Zero calorie ma troppi rischi cardiaci: il nuovo studio che accusa l’eritritolo

eritritolo

Non è decisamente un buon periodo per i dolcificanti: prima l’Oms ha chiaramente detto che non devono essere utilizzati per ridurre il peso. Oggi un nuovo studio pubblicato su Nature punta il dito verso l’eritritolo accusato di essere associato ad un maggior rischio cardiaco. Il nostro speciale in edicola

L’eritritolo potrebbe essere associato ad un maggior rischio di sviluppare infarto o ictus. Non solo: in altri studi condotti su prelievi di sangue di volontari sani, pare esserci un possibile impatto sui processi della coagulazione a breve termine.
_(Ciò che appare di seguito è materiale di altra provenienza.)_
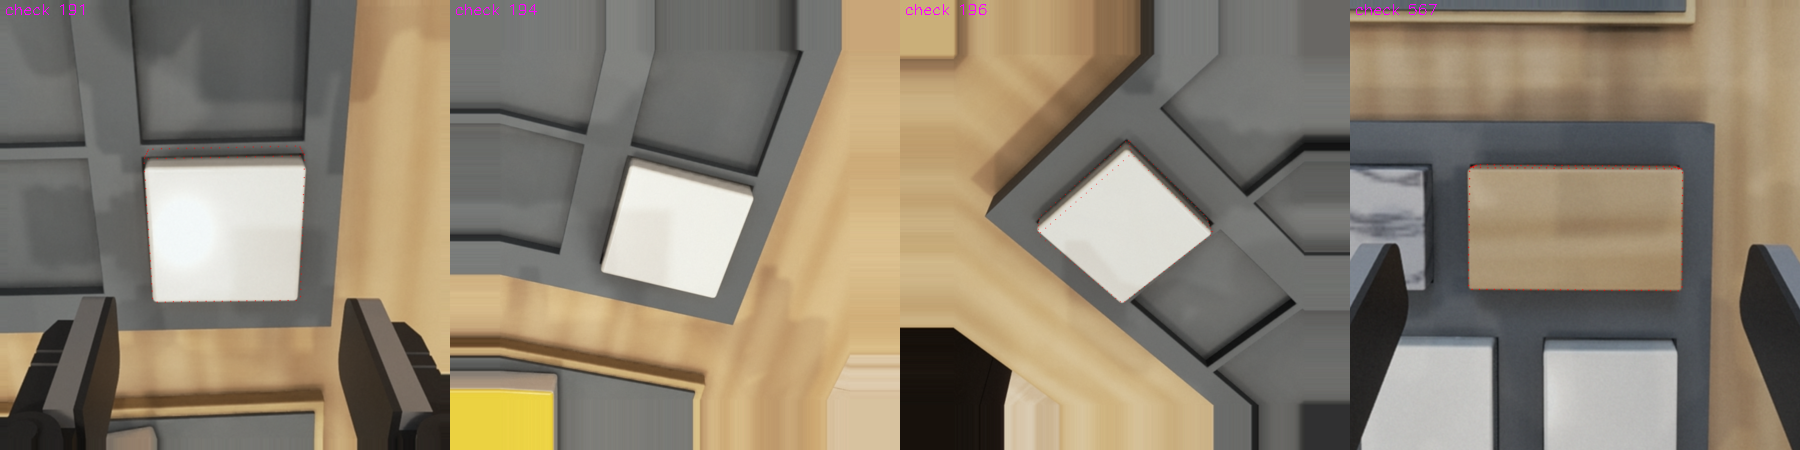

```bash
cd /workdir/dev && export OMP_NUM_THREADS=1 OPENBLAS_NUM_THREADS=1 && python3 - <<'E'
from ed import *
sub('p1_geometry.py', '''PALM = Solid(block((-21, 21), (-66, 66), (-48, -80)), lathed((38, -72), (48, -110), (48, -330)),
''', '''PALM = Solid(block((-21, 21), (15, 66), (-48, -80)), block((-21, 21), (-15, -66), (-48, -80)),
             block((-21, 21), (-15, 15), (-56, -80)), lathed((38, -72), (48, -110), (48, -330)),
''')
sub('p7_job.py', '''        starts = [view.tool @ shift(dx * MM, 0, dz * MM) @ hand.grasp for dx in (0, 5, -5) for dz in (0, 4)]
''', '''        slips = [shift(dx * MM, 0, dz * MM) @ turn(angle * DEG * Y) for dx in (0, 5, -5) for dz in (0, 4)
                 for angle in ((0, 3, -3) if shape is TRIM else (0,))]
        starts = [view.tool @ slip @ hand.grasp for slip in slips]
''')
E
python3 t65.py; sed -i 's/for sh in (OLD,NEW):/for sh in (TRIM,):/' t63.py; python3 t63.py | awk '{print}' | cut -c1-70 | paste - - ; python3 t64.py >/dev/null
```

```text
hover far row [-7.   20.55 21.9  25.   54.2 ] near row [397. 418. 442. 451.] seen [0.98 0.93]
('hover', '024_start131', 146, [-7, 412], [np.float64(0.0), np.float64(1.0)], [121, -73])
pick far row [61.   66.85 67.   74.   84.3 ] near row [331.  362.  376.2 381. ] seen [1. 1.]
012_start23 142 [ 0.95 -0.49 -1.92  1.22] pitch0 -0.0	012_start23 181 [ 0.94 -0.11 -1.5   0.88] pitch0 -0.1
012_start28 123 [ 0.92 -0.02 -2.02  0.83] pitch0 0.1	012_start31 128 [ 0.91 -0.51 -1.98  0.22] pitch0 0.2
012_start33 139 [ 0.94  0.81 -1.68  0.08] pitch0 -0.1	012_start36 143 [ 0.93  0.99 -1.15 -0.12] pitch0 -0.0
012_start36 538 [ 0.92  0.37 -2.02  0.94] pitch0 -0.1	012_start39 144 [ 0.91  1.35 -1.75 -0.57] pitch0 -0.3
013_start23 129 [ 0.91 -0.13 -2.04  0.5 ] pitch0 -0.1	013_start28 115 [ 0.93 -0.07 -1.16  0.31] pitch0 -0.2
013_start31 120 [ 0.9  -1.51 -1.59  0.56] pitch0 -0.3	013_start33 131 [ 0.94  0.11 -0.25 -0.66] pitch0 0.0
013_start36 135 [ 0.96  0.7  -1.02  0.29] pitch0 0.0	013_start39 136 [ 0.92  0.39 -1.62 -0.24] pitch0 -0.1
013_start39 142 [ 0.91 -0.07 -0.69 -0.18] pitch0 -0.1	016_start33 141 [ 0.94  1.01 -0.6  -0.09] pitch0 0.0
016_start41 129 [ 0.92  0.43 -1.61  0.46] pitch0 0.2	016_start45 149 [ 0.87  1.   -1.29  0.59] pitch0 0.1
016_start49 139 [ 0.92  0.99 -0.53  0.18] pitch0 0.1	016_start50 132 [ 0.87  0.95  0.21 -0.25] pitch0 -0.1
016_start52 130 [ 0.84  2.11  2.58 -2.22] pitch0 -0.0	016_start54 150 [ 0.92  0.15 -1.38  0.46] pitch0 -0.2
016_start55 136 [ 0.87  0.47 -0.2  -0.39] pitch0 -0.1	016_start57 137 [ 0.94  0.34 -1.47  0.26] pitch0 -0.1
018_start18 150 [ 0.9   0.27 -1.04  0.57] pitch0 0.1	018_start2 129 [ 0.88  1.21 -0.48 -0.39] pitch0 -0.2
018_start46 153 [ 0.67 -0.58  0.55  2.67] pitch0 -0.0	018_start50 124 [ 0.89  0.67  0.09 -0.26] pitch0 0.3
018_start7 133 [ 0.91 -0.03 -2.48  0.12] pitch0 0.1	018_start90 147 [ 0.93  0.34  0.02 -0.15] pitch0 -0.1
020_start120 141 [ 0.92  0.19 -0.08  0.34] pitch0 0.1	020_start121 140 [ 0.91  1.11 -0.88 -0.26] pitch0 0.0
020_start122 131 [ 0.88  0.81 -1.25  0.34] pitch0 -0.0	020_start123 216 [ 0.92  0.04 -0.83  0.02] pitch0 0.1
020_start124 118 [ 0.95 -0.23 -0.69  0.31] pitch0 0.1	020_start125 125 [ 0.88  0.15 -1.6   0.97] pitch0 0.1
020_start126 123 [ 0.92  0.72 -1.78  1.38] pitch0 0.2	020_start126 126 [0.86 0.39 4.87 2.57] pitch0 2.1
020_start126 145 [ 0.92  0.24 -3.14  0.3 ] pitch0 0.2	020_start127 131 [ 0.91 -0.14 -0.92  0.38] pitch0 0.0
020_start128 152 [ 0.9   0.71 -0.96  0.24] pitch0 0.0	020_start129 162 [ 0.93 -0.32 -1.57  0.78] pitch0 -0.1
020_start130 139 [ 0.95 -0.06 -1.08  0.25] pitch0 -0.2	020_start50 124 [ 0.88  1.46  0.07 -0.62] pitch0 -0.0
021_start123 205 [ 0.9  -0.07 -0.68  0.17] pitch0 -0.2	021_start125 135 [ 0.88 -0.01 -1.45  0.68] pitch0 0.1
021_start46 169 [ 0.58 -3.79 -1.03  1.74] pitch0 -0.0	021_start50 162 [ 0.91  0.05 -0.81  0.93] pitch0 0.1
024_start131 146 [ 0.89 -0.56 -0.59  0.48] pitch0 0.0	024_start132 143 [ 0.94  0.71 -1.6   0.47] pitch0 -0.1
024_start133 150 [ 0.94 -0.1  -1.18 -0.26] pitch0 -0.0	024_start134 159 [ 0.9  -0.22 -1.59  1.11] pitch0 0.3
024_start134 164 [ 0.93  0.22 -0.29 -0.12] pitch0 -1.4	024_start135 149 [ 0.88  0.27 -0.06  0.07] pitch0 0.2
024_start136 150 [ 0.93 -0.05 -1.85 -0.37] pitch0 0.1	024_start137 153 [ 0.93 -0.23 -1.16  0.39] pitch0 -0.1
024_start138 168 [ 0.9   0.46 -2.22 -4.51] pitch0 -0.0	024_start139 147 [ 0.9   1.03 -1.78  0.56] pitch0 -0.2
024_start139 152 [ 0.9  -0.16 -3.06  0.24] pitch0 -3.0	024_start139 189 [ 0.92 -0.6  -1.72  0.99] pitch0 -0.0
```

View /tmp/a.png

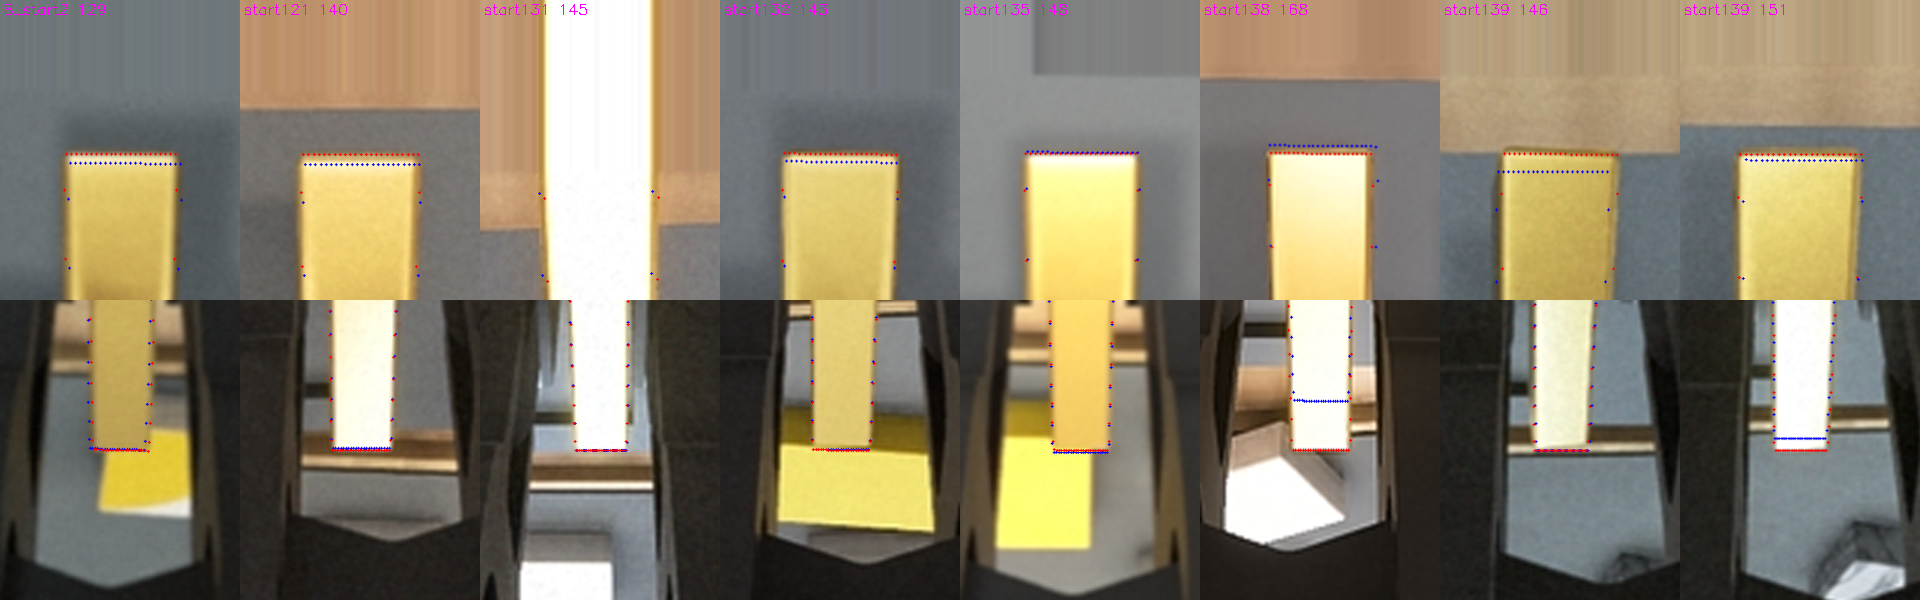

Come se non bastasse la recente bozza pubblicata dall’Organizzazione mondiale della sanità a mettere sotto osservazione i dolcificanti, un nuovo studio pubblicato su Nature Medicine getta nuove ombre sull’eritritolo, un sostituto dello zucchero che ha il suo stesso aspetto e il suo stesso sapore, ma è caratterizzato da un apporto calorico quasi nullo. C’è da dire che quello in discussione è uno studio osservazionale, ovvero che mira solo a valutare se può esistere un’associazione tra due elementi, ma non un diretto rapporto causale.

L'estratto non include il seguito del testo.